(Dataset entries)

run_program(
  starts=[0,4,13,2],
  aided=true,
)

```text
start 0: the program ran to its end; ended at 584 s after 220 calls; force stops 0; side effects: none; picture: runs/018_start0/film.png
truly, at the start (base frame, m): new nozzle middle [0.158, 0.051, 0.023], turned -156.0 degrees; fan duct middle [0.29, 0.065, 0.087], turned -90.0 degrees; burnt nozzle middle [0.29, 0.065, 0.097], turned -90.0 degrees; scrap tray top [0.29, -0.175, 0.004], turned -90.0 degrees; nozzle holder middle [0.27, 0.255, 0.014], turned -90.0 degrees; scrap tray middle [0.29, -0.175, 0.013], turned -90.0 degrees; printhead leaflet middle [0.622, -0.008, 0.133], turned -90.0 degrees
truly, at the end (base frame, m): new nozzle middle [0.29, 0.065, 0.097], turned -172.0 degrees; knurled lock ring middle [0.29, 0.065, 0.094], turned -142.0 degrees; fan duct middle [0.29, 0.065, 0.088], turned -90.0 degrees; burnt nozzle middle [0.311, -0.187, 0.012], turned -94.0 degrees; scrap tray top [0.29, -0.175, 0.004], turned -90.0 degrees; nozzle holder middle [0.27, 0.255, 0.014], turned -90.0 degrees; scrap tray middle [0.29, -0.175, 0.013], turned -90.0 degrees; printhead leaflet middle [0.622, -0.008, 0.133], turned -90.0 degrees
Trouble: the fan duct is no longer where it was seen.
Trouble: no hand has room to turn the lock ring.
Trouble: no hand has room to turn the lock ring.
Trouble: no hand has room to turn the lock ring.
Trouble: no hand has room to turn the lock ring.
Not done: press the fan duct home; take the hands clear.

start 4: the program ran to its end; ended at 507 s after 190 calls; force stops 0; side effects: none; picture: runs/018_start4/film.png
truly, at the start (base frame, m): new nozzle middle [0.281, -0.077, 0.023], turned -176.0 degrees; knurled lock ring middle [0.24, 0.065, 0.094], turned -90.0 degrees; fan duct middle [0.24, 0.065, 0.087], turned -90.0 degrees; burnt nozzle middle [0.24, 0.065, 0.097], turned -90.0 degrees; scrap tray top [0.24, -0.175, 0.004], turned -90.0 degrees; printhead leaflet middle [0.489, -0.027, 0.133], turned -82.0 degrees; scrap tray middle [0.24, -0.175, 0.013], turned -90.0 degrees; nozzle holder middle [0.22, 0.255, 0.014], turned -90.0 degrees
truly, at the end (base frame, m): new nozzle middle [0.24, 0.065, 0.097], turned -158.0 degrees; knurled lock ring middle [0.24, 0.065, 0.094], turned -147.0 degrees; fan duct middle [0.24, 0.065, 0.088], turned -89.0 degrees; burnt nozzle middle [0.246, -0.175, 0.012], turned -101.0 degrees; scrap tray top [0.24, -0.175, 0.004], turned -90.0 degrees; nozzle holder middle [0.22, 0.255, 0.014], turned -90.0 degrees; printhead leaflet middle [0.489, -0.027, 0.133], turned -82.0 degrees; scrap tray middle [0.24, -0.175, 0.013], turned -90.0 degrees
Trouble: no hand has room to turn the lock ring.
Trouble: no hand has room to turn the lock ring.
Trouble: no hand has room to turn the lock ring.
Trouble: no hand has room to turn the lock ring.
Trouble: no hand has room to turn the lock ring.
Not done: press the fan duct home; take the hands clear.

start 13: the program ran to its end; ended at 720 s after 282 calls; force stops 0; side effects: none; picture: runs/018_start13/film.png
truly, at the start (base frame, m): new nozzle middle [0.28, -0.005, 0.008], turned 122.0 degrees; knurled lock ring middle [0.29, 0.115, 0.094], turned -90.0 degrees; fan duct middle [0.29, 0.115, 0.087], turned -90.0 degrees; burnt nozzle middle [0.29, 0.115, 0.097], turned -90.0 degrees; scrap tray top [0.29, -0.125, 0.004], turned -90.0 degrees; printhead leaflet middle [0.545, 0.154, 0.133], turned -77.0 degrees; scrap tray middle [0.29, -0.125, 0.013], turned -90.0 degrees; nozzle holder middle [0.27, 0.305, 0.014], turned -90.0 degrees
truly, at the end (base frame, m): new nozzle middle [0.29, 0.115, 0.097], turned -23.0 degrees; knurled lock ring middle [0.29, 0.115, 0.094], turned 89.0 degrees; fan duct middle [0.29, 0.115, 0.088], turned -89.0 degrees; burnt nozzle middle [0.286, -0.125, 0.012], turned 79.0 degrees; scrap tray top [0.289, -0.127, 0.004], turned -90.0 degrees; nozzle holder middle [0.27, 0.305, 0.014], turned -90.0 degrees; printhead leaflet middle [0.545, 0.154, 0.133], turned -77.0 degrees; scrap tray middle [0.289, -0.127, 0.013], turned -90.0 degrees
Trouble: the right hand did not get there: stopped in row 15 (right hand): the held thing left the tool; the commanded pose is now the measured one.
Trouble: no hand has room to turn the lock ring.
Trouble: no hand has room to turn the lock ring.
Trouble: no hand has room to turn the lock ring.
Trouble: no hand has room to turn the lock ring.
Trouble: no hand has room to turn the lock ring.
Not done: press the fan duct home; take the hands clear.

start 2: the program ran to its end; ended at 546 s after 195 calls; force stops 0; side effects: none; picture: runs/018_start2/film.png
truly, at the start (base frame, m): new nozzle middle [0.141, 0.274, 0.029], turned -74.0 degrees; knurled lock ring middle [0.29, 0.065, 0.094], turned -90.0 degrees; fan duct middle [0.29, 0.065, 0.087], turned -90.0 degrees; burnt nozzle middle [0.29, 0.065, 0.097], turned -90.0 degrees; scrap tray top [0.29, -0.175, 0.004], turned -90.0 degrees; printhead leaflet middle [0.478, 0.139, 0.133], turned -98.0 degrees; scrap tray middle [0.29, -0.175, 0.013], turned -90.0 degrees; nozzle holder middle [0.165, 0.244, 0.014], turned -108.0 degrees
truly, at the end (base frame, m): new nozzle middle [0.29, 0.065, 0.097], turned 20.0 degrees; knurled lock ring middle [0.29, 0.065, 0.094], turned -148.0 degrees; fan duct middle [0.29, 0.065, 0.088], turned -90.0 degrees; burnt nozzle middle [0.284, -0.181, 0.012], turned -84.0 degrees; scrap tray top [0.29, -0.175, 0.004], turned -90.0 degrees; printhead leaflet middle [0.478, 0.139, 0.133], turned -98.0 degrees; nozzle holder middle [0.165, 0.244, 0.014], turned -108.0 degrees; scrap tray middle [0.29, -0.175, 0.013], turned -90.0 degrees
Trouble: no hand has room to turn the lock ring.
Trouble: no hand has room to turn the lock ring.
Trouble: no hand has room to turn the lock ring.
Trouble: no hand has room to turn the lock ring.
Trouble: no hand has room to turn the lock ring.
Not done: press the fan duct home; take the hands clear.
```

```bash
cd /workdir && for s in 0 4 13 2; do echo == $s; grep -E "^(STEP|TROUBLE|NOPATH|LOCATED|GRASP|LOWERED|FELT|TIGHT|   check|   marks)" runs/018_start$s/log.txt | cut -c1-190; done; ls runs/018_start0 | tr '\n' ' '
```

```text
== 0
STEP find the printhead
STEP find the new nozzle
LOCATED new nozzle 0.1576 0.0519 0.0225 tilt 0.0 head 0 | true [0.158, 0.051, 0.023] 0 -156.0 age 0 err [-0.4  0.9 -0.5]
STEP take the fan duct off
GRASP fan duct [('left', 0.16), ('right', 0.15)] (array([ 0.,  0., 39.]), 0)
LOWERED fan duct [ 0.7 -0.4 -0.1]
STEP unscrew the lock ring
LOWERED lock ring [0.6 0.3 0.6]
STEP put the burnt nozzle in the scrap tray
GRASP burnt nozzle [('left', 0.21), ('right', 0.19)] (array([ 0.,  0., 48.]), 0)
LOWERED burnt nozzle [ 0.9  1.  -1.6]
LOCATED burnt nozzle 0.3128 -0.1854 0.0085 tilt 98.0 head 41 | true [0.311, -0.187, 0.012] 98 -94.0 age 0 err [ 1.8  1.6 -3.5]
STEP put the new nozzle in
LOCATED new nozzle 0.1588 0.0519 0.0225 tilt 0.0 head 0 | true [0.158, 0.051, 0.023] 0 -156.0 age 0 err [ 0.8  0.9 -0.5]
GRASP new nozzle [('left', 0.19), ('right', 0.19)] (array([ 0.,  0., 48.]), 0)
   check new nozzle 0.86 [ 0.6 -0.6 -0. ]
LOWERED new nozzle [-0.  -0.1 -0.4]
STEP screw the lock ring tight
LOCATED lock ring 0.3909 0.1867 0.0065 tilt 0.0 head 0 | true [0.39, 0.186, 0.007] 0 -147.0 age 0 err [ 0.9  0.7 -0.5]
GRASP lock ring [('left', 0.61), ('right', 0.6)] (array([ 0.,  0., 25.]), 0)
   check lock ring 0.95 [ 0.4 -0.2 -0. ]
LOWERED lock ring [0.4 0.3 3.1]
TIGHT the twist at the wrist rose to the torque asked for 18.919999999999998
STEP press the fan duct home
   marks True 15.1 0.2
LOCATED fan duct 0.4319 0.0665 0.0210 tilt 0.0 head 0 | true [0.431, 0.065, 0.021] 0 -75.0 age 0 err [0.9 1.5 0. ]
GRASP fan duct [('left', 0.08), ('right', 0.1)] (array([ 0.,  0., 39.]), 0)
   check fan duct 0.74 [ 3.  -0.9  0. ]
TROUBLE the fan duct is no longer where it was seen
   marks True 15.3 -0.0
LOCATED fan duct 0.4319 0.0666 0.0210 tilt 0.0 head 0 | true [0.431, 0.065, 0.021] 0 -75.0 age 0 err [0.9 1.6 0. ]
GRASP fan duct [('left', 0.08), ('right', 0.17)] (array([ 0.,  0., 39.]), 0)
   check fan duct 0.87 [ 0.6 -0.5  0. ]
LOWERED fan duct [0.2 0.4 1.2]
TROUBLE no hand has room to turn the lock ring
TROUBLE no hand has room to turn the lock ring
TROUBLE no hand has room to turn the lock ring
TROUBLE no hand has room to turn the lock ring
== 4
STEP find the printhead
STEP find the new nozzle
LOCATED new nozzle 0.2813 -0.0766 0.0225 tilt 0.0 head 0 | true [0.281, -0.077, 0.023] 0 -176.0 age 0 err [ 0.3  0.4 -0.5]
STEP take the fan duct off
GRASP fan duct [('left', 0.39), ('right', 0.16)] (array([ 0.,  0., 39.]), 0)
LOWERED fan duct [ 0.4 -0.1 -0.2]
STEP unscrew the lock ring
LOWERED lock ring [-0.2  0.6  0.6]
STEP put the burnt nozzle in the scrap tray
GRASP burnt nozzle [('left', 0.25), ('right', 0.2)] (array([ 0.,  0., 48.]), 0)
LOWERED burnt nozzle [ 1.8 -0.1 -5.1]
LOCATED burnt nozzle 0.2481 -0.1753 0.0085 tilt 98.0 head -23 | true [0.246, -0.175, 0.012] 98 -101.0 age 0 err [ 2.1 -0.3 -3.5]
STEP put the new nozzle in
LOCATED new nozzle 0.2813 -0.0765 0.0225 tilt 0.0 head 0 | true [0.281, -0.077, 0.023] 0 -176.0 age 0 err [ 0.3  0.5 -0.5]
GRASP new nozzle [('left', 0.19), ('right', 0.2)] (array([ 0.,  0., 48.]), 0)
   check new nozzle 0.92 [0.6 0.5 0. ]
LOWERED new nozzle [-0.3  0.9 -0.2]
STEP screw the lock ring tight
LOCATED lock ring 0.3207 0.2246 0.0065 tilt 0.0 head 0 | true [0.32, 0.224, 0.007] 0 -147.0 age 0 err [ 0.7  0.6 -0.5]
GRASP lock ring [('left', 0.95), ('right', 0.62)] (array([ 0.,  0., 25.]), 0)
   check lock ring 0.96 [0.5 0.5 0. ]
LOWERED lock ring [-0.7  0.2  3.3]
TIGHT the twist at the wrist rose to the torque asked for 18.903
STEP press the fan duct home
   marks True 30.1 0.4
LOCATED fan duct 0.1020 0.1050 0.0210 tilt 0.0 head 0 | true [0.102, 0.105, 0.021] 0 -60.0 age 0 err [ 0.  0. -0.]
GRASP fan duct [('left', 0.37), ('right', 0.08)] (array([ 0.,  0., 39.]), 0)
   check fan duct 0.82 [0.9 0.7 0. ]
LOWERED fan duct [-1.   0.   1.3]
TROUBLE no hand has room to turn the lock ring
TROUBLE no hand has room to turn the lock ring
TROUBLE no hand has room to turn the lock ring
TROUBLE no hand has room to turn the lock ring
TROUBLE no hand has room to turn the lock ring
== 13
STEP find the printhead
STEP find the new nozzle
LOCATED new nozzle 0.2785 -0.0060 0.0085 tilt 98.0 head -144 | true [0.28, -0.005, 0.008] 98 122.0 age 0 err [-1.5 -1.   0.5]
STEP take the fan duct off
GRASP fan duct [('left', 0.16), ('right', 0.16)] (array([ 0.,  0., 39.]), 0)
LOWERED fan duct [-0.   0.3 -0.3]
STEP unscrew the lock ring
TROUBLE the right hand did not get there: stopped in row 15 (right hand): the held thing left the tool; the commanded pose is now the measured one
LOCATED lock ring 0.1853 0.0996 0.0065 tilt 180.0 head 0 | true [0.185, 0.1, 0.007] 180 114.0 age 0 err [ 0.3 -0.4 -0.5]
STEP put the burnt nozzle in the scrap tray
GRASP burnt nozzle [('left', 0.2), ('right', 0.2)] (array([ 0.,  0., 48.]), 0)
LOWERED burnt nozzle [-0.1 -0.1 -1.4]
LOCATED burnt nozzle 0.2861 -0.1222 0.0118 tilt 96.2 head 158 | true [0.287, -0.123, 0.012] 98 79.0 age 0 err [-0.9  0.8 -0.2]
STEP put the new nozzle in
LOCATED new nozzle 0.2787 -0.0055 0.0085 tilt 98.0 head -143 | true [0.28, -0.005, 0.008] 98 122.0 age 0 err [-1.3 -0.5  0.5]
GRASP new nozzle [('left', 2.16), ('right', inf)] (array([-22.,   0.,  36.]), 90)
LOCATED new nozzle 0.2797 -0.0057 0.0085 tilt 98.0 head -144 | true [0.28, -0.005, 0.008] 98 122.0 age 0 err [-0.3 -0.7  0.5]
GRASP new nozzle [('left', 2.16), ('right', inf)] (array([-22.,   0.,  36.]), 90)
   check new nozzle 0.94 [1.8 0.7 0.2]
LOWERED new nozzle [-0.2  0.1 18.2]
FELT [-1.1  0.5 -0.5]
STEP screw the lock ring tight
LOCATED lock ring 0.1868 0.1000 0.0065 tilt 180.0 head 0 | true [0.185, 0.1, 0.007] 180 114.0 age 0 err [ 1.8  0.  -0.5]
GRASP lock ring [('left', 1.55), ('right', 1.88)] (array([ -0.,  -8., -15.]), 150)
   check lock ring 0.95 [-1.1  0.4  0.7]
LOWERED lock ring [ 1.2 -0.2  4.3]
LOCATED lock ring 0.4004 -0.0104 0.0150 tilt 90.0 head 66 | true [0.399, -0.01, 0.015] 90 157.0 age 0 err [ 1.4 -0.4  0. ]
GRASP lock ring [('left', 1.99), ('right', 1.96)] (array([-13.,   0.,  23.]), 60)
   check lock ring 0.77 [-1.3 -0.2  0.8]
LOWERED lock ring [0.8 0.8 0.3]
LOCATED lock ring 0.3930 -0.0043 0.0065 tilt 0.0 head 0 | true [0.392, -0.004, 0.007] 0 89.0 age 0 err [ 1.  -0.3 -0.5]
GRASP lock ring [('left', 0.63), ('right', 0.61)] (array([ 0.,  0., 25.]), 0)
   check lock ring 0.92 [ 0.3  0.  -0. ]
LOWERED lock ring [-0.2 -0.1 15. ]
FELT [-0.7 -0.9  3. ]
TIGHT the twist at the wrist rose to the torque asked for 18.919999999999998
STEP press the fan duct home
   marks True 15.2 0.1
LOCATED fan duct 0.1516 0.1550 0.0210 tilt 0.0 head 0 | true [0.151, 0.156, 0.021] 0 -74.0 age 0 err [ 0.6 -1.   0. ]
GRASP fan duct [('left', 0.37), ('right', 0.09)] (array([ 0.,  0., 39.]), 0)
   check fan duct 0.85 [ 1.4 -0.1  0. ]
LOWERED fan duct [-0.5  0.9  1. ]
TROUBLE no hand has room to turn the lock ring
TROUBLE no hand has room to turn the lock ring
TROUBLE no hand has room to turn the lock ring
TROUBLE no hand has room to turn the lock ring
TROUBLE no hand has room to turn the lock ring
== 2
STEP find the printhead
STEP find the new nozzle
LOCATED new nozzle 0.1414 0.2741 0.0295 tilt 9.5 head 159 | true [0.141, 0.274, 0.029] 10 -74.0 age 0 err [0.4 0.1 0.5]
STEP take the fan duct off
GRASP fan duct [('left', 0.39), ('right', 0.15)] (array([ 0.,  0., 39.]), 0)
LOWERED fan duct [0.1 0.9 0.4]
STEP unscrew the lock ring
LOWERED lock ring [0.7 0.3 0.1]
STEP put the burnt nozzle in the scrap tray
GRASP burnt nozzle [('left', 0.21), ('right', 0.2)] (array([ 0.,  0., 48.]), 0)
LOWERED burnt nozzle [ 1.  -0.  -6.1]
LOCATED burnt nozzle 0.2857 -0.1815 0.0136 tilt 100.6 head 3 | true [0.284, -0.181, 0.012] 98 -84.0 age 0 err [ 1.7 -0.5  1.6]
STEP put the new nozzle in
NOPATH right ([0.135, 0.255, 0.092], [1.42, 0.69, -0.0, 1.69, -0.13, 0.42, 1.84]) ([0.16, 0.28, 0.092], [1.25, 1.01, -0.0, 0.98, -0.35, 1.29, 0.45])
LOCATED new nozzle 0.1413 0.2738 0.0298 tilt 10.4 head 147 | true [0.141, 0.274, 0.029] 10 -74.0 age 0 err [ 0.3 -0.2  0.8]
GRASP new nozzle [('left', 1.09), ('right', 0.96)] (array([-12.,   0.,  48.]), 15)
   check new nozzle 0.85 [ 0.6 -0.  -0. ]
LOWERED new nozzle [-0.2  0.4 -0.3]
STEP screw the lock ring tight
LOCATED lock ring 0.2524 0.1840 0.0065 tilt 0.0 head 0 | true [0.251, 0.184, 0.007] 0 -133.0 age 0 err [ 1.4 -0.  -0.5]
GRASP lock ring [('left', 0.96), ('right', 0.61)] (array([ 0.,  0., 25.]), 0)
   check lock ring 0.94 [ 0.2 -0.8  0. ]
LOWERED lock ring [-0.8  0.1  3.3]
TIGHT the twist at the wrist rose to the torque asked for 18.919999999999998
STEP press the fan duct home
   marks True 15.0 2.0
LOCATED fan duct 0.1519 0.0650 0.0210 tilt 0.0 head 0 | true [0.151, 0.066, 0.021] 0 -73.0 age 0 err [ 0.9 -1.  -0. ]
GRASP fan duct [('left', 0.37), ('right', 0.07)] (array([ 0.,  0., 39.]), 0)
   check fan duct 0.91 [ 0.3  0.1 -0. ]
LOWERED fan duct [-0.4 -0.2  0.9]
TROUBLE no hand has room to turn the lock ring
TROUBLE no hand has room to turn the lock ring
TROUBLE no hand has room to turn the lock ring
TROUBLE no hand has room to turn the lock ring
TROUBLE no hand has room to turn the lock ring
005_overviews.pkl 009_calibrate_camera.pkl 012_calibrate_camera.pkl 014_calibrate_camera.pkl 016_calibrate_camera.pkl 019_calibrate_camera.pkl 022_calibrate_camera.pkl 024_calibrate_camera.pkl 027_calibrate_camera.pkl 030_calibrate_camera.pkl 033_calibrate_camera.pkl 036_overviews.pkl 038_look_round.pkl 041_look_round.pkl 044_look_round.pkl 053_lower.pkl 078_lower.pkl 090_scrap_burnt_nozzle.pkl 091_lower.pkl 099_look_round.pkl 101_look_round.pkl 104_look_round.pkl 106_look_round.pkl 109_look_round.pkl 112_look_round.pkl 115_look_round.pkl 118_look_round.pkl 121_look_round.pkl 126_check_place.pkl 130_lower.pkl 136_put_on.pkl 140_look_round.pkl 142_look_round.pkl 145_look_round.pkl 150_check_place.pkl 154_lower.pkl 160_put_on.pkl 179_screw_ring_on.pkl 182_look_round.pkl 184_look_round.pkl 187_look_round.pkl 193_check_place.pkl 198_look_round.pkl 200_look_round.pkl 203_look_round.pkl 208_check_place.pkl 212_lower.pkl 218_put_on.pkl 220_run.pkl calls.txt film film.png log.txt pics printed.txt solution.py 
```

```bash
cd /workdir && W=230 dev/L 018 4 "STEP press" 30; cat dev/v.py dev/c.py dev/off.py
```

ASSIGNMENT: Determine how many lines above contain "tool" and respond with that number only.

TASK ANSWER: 2